Succession immobilière : les droits à payer quand on hérite d’un bien

Hériter d’une maison, d’un appartement ou d’un terrain ne se résume pas à recevoir les clés. Avant même de pouvoir vendre ou occuper le bien, il faut passer par la case fiscale. Et la note peut piquer.
Les règles fiscales françaises distinguent fortement les héritiers selon leur lien avec le défunt. Un enfant et un neveu paient des droits sans commune mesure sur le même bien. Connaître ces règles avant de signer chez le notaire évite les mauvaises surprises… et permet parfois d’économiser plusieurs dizaines de milliers d’euros.
Quand les droits de succession s’appliquent à un bien immobilier
Dès qu’une personne décède en laissant un bien immobilier en France, ce bien entre dans sa succession. Que vous soyez héritier réservataire (enfant) ou désigné par testament, vous devez en principe acquitter des droits sur la part qui vous revient.

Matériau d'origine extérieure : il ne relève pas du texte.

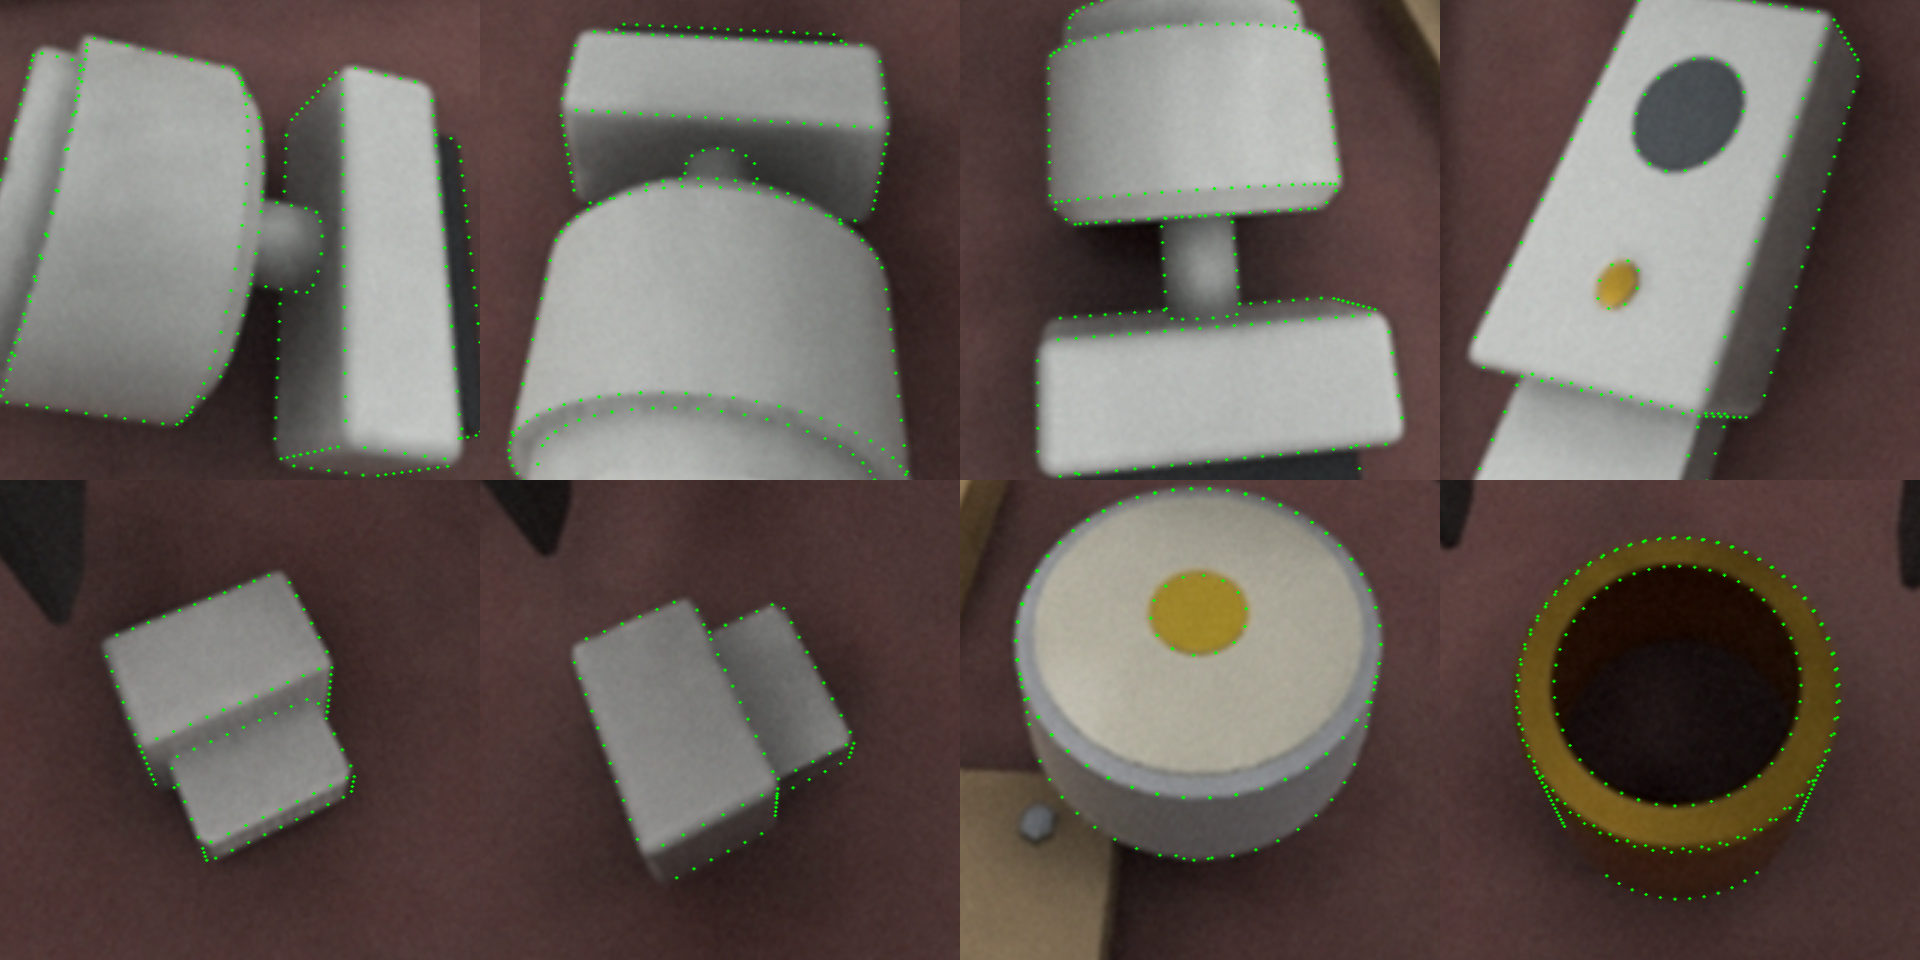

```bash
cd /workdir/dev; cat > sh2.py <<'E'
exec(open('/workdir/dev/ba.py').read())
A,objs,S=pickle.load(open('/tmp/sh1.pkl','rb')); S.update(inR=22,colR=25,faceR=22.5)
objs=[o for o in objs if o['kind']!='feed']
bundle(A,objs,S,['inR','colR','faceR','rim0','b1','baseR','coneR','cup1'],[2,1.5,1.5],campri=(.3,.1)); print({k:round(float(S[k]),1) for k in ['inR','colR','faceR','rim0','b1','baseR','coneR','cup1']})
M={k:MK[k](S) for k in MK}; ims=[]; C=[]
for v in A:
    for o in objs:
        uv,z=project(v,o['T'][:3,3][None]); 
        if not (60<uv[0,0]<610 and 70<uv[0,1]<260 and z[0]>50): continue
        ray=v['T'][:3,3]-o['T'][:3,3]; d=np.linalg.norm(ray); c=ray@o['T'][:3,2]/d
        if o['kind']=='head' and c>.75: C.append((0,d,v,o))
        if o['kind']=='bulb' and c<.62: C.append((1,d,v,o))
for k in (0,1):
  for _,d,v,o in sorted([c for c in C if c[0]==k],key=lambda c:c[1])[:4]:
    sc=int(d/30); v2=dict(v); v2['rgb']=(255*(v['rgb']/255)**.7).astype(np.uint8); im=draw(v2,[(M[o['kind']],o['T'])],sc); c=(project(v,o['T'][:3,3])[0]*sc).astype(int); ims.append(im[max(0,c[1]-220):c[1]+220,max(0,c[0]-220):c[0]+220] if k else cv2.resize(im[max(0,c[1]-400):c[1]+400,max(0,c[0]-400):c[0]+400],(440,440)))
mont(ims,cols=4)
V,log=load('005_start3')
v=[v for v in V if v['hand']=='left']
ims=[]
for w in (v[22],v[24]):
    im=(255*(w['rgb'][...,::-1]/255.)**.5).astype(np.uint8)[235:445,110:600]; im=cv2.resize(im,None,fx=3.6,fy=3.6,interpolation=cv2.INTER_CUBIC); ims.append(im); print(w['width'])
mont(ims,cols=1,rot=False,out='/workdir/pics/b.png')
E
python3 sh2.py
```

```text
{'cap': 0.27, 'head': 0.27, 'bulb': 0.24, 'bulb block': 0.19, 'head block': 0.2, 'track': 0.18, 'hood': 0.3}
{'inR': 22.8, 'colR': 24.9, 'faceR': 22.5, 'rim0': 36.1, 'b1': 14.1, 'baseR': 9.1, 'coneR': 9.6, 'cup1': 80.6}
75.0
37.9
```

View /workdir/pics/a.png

Le principe est simple. L’administration fiscale calcule la valeur du patrimoine du défunt, en retire les dettes, répartit le solde entre les héritiers selon leur ordre légal, puis applique un abattement et un barème propre à chaque lien de parenté. Le résultat, ce sont les fameux droits de succession.
Un cas particulier mérite d’être souligné : le conjoint survivant et le partenaire de PACS sont totalement exonérés. Aucun centime à verser au fisc. Attention toutefois, sans testament le partenaire pacsé n’hérite légalement de rien (les biens vont aux enfants ou aux parents). Pour lui transmettre un bien immobilier sans droits, il faut donc rédiger un testament. C’est un détail souvent ignoré qui coûte cher aux couples non mariés.

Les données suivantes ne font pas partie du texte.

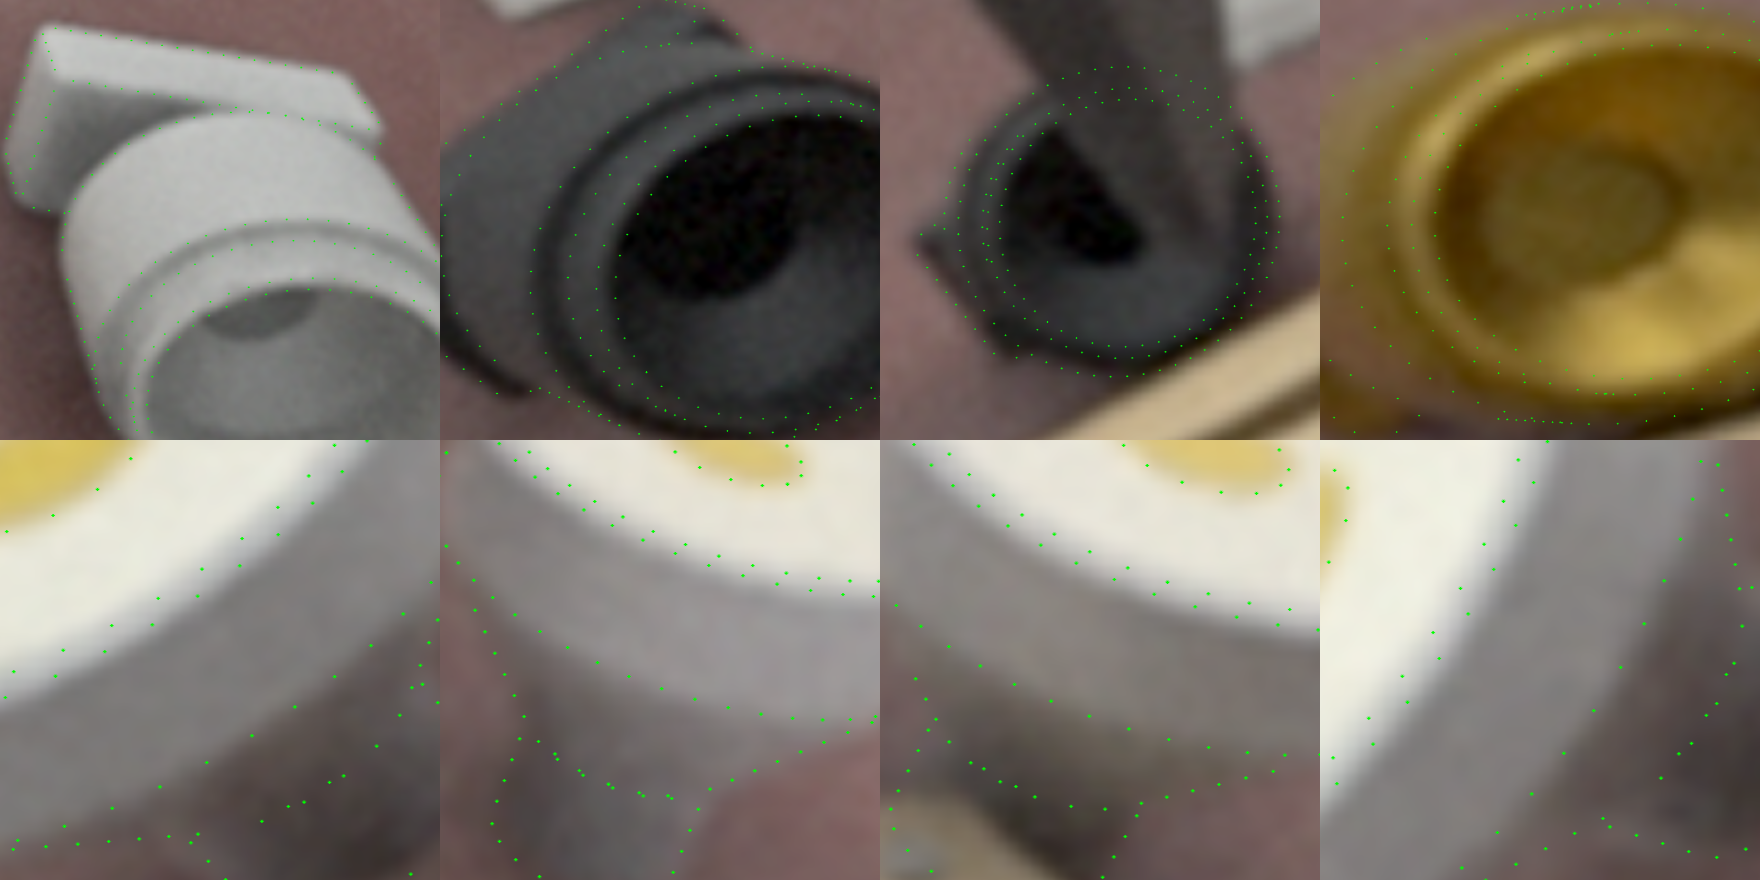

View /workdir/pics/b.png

Côté délai, vous disposez de 6 mois à compter du décès pour déposer la déclaration de succession (12 mois si le décès a eu lieu à l’étranger). Passé ce délai, l’administration applique des intérêts de retard de 0,20 % par mois, plus une majoration qui peut grimper à 40 % en cas de mise en demeure. Inutile de traîner.
Le calcul des droits en quatre étapes
Le calcul des droits suit toujours la même mécanique. Comprendre chaque étape vous évite de signer un dossier sans savoir d’où sort le chiffre final.

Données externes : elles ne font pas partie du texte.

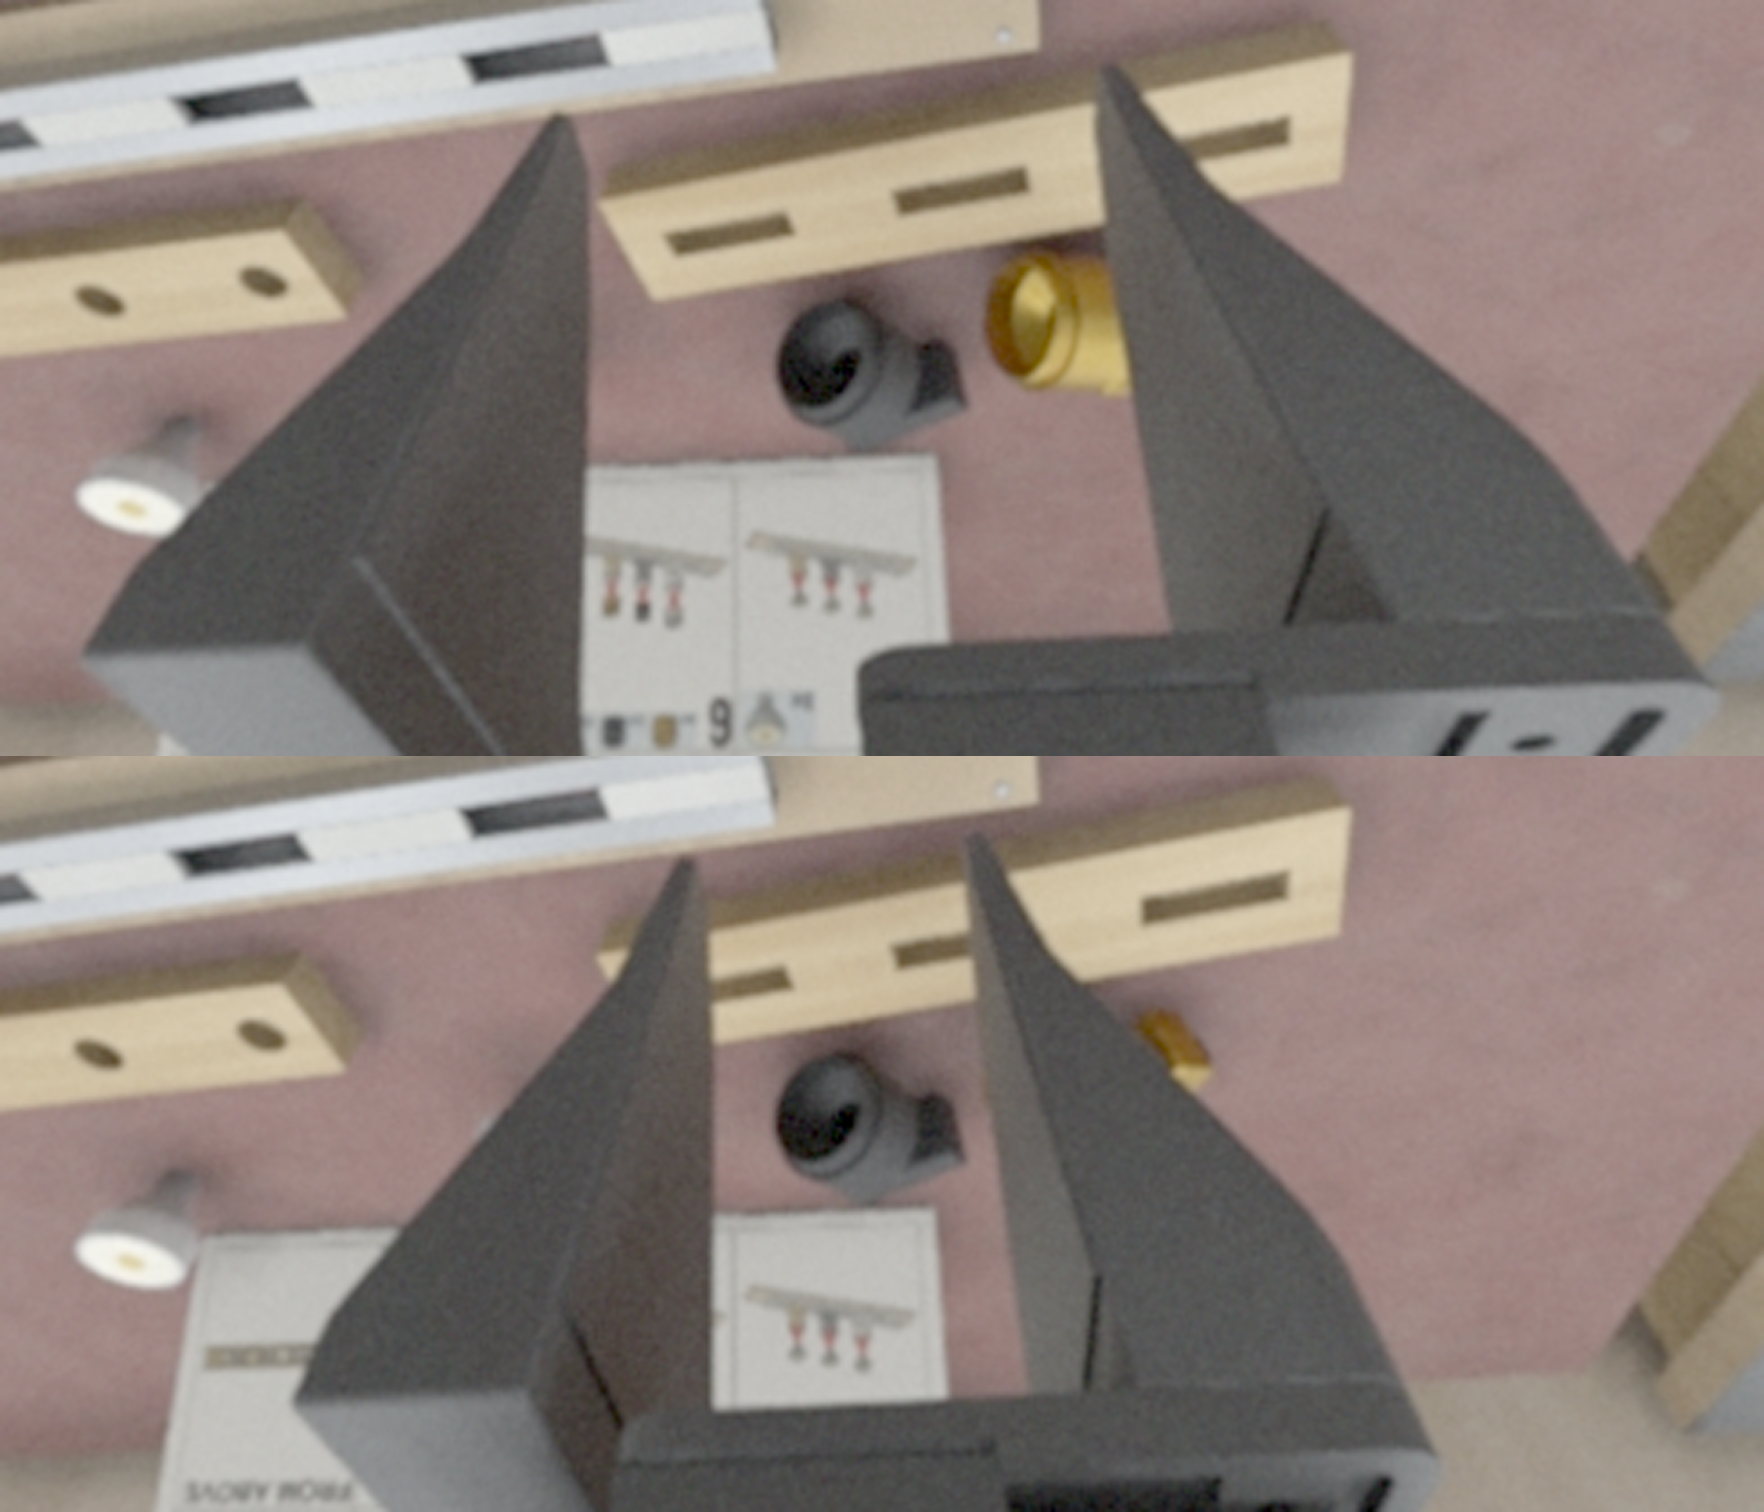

Étape 1 : l’actif brut. On recense tout ce que possédait le défunt au jour de son décès. Pour l’immobilier, on retient la valeur vénale, c’est-à-dire le prix auquel le bien pourrait se vendre dans des conditions normales de marché. La résidence principale du défunt bénéficie d’un abattement de 20 % sur sa valeur si elle est occupée à titre principal par le conjoint, le partenaire de PACS ou un enfant mineur ou majeur protégé du défunt.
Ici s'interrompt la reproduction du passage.